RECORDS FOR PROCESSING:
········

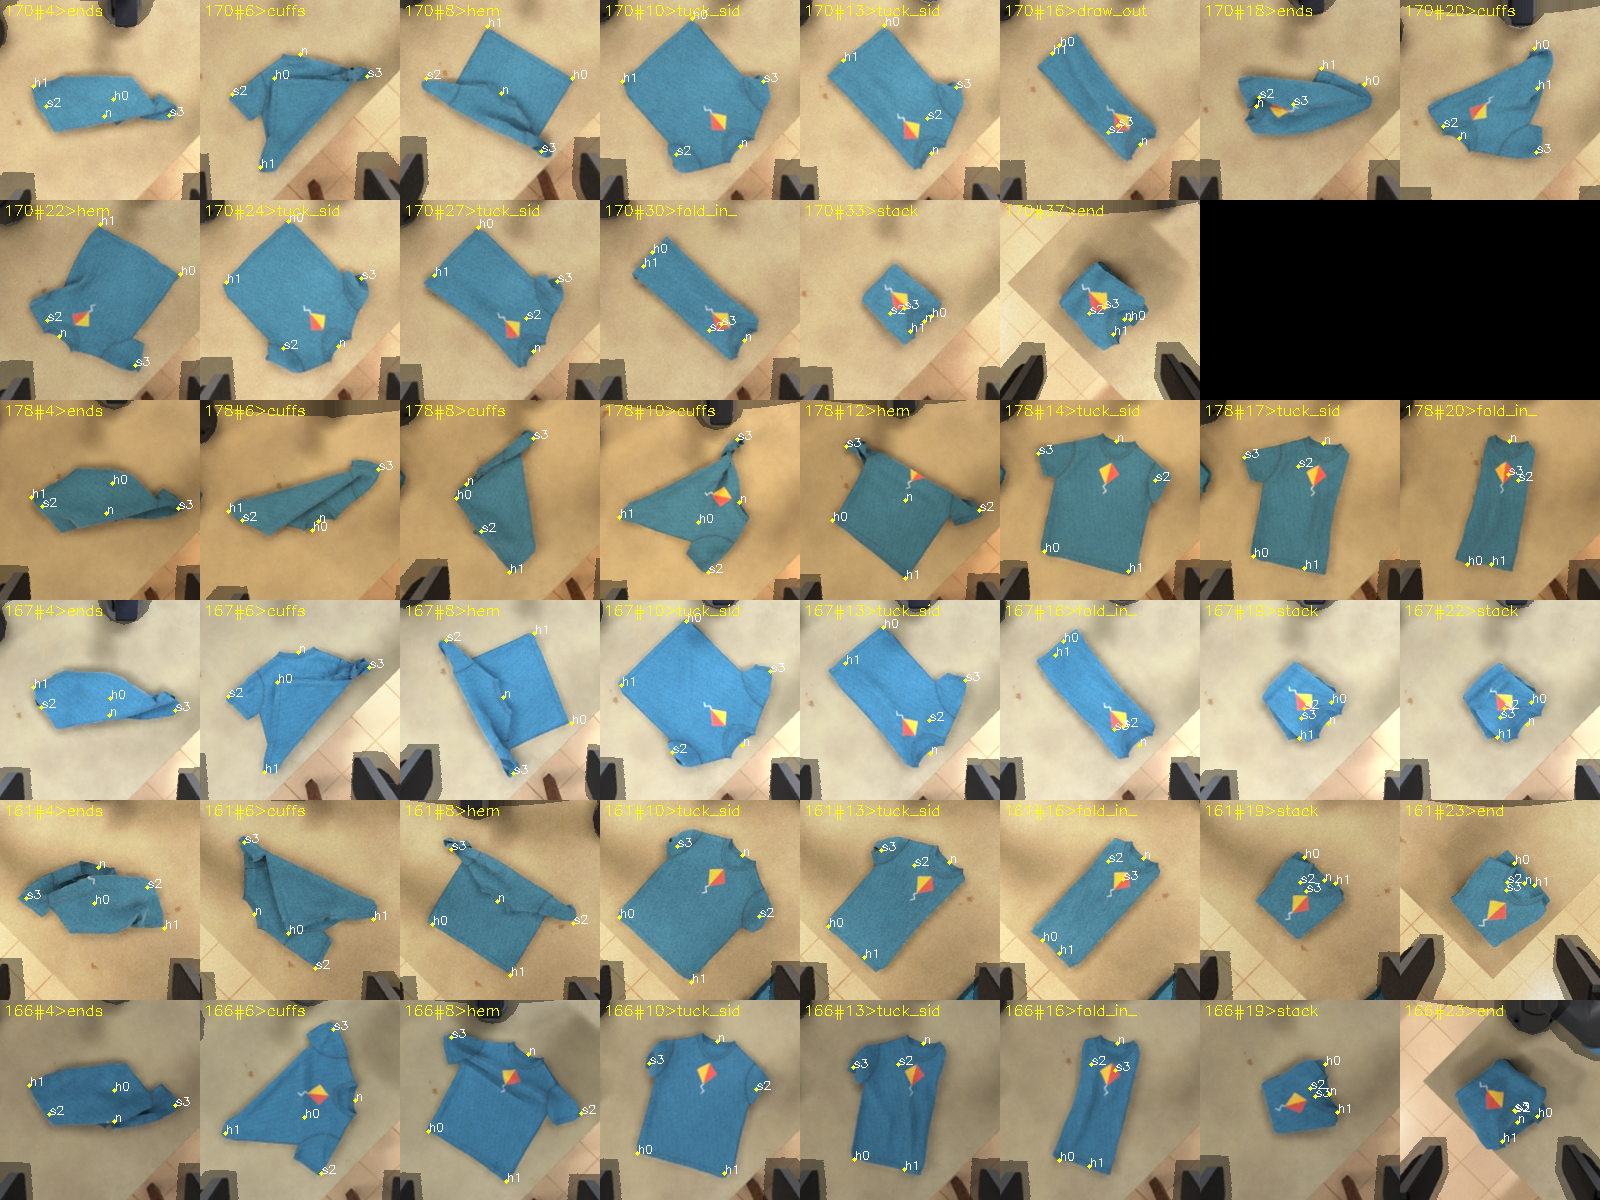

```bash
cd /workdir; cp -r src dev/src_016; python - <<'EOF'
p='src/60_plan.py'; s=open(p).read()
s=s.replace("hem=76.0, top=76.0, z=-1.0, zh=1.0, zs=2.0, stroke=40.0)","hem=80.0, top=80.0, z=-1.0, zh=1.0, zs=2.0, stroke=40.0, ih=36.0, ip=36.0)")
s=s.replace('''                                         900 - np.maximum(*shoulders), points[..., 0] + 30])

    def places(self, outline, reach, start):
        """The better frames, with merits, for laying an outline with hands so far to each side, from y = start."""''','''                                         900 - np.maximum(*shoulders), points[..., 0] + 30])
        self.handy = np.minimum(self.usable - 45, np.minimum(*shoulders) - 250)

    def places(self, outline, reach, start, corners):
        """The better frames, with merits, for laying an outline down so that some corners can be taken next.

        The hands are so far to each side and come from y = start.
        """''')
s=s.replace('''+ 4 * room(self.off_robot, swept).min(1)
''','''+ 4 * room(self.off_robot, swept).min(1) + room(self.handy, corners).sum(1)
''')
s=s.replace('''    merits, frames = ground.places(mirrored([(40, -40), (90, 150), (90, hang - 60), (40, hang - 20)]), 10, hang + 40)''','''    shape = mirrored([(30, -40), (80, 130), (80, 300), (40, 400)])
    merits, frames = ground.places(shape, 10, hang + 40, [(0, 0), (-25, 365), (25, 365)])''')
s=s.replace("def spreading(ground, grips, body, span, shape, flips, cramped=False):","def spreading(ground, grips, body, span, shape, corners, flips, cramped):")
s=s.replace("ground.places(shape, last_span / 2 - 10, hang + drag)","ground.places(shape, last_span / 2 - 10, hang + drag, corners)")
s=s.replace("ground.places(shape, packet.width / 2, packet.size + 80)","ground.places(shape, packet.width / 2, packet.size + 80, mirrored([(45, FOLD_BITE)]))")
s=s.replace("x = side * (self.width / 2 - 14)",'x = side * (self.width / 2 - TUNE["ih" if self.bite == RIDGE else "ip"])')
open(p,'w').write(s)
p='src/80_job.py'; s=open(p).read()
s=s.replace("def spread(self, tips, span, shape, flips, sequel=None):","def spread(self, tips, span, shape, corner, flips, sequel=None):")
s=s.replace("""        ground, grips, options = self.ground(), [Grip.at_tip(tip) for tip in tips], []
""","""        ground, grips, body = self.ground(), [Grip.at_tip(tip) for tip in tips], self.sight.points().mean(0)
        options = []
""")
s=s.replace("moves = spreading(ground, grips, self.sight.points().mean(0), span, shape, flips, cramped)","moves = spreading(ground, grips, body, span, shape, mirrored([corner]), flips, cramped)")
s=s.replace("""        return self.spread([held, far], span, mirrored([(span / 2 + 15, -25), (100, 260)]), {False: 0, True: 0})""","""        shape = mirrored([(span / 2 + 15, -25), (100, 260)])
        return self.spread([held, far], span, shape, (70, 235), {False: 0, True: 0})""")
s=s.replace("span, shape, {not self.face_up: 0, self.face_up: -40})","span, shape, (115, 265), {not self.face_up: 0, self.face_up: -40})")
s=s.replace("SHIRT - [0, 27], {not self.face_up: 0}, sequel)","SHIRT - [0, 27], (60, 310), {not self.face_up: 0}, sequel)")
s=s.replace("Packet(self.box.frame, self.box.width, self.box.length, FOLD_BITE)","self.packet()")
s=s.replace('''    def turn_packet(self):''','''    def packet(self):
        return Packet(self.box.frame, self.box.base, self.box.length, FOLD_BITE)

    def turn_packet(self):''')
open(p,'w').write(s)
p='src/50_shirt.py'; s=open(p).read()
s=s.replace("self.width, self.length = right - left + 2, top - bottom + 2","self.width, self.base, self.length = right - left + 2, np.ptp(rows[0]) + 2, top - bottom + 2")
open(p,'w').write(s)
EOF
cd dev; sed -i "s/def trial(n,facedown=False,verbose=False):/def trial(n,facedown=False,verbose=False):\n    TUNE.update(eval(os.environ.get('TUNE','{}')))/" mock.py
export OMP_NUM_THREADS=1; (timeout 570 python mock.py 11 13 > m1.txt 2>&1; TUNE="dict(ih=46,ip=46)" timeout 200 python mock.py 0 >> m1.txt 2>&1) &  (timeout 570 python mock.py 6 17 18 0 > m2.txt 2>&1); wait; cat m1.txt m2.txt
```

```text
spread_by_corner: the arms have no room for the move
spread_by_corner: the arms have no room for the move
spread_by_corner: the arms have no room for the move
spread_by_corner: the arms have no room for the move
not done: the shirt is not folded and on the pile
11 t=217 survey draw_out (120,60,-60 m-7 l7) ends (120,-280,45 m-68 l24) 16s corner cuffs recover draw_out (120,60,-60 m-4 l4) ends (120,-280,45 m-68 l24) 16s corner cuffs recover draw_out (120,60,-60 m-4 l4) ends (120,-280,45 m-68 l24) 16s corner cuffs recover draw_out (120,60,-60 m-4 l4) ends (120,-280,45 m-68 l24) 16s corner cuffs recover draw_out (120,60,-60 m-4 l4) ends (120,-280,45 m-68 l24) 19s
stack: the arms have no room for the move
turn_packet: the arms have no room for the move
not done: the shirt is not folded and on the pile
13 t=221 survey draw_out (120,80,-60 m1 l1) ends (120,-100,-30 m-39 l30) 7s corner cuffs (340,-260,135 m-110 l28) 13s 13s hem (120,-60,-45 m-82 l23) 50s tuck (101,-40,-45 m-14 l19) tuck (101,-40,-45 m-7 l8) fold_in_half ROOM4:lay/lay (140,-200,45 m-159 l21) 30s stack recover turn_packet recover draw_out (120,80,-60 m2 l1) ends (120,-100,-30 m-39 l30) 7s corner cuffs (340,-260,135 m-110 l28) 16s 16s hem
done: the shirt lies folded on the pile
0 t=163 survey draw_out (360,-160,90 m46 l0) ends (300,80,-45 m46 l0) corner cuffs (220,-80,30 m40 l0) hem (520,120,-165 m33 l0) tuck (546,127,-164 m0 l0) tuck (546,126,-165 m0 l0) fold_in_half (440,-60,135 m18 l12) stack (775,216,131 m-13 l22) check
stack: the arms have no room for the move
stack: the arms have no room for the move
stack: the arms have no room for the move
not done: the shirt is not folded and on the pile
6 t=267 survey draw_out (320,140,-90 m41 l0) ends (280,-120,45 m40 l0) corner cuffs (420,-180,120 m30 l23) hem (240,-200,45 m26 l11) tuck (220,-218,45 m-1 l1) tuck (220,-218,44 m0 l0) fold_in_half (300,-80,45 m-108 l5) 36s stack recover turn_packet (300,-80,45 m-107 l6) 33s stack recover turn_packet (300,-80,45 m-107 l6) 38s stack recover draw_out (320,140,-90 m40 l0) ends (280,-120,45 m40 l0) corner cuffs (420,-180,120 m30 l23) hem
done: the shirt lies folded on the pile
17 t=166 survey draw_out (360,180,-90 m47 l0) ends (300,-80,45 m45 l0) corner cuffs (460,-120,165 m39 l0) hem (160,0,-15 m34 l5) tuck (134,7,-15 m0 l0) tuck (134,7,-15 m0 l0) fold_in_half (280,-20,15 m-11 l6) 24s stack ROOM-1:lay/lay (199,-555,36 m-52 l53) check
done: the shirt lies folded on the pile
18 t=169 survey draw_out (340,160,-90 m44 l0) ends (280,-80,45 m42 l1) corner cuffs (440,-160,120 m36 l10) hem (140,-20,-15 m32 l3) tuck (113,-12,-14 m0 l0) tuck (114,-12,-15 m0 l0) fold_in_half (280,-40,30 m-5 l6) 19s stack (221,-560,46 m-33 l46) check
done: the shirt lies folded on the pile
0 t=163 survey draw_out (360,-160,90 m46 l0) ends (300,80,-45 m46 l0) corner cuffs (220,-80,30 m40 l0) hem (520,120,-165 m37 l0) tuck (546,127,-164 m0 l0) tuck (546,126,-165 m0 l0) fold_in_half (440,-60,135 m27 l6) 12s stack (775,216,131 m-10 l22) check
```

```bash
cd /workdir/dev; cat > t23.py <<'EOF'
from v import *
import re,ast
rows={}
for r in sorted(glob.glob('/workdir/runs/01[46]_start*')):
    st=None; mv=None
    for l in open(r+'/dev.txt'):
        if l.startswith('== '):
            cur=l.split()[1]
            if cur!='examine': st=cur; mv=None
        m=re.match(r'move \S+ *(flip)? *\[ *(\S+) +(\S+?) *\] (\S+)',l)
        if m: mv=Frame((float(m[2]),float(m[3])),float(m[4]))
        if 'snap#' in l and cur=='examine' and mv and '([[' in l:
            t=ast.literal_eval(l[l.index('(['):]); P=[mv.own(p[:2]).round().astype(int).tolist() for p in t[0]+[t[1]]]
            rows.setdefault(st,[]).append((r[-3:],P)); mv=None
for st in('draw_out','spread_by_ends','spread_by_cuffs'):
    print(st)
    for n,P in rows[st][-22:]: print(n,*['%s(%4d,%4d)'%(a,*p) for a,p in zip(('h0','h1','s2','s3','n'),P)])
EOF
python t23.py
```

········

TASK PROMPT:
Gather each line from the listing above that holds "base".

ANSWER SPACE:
        return Packet(self.box.frame, self.box.base, self.box.length, FOLD_BITE)
s=s.replace("self.width, self.length = right - left + 2, top - bottom + 2","self.width, self.base, self.length = right - left + 2, np.ptp(rows[0]) + 2, top - bottom + 2")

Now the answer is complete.